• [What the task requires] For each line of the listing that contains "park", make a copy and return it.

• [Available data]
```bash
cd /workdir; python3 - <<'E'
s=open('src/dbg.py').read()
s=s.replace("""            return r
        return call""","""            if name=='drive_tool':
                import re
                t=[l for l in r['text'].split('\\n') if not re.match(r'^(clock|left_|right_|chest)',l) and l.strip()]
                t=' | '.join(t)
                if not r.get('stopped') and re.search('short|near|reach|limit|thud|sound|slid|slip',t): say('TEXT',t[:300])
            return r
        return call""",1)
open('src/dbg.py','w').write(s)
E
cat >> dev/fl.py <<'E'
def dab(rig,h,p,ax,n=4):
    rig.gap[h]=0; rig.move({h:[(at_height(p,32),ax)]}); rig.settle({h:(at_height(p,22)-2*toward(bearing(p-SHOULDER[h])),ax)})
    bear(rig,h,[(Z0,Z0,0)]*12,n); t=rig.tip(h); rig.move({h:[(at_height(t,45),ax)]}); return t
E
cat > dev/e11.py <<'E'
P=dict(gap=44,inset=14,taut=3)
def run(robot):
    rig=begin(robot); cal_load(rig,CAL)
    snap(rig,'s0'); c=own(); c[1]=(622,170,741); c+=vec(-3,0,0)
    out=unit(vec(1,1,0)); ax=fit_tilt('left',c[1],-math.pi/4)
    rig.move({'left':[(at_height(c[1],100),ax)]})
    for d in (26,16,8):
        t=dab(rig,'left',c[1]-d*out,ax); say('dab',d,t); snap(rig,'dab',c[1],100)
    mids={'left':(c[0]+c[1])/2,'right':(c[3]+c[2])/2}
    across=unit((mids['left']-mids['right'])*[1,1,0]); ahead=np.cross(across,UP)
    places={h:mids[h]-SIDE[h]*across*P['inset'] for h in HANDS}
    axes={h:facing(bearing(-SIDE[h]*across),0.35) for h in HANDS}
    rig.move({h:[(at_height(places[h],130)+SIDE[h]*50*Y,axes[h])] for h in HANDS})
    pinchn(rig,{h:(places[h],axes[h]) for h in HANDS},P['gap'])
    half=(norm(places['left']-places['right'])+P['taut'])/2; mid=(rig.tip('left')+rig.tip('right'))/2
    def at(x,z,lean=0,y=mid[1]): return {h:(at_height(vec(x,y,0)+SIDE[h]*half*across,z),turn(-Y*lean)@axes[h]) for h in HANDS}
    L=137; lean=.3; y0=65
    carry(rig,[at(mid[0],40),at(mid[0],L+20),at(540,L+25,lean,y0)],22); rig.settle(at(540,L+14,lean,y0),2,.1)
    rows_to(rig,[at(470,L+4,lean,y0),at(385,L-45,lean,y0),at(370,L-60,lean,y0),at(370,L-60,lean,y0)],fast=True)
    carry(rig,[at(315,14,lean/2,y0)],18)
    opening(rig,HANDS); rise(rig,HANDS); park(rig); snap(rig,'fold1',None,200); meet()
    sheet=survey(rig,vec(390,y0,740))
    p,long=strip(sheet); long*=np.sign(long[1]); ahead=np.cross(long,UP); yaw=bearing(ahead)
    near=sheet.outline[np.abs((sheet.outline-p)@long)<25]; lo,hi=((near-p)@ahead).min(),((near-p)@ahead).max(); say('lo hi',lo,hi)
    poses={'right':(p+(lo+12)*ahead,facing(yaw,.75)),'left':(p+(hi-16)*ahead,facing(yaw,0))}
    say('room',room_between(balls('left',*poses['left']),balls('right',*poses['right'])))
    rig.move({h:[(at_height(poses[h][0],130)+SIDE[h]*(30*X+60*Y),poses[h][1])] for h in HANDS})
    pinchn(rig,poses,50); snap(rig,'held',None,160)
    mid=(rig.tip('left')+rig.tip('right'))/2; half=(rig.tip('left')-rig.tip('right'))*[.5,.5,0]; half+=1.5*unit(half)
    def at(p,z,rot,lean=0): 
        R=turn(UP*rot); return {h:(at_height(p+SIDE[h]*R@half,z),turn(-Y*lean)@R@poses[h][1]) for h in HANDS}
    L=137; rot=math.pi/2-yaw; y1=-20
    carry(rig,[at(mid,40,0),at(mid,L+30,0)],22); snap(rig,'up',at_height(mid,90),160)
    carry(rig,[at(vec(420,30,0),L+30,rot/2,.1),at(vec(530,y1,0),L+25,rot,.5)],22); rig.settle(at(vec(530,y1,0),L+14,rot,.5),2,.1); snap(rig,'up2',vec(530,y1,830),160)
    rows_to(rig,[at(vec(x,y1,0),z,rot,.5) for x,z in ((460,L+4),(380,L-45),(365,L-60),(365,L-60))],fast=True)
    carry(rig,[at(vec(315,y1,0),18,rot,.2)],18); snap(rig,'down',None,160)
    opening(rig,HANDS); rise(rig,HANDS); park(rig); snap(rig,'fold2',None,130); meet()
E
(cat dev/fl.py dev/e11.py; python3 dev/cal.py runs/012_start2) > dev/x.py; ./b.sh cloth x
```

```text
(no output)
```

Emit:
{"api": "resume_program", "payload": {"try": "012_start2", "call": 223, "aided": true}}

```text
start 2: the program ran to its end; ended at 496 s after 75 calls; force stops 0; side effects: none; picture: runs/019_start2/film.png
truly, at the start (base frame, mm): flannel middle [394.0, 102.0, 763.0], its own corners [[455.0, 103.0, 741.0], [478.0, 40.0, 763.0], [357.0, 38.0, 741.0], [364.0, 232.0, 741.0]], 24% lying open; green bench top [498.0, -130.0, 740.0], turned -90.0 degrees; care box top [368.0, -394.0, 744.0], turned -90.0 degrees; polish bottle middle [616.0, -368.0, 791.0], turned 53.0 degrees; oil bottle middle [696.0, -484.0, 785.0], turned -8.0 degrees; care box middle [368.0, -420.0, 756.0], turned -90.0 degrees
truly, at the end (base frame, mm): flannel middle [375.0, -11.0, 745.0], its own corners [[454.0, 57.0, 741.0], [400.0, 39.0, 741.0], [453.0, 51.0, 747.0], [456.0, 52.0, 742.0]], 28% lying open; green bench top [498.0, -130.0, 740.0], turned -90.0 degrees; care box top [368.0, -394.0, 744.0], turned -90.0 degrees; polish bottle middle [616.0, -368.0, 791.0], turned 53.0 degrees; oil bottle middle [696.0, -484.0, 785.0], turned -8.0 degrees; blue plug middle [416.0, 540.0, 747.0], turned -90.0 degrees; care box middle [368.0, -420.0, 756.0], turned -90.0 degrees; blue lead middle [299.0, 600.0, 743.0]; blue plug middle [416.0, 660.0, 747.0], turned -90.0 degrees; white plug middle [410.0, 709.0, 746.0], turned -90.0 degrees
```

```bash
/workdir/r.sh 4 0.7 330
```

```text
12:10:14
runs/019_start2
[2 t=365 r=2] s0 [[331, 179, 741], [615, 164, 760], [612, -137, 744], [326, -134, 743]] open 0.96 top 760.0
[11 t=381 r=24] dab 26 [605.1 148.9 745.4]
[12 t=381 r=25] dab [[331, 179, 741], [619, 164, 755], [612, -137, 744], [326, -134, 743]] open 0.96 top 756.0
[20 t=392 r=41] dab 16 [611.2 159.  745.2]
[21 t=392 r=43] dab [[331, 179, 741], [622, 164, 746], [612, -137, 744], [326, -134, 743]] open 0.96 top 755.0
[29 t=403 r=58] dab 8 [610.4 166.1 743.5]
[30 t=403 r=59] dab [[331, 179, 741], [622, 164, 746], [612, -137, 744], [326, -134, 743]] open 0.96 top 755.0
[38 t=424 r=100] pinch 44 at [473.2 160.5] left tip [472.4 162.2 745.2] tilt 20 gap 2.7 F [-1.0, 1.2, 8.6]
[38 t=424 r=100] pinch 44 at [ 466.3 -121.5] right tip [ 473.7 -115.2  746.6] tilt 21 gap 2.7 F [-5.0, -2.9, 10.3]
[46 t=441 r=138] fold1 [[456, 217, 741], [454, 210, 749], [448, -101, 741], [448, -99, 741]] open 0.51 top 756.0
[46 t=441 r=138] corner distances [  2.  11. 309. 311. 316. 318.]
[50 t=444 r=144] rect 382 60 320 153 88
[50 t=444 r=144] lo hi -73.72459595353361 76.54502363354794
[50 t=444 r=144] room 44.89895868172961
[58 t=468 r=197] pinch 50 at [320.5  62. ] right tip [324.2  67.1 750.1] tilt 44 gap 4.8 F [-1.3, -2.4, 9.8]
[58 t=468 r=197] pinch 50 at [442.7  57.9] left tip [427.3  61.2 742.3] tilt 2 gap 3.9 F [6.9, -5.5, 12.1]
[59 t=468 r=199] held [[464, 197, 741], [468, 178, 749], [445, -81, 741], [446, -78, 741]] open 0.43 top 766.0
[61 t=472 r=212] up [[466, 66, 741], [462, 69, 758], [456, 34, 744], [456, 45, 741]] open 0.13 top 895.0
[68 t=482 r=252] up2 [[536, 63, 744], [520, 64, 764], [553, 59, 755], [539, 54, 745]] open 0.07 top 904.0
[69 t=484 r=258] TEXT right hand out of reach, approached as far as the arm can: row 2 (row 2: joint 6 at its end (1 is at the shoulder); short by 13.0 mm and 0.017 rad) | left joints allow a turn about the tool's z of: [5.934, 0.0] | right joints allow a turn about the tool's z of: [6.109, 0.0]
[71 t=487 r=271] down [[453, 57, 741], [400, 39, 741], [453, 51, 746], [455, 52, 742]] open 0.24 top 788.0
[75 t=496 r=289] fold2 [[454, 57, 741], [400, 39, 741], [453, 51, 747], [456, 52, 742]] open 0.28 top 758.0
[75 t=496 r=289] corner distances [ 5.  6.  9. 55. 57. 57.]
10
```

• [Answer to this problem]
    opening(rig,HANDS); rise(rig,HANDS); park(rig); snap(rig,'fold1',None,200); meet()
    opening(rig,HANDS); rise(rig,HANDS); park(rig); snap(rig,'fold2',None,130); meet()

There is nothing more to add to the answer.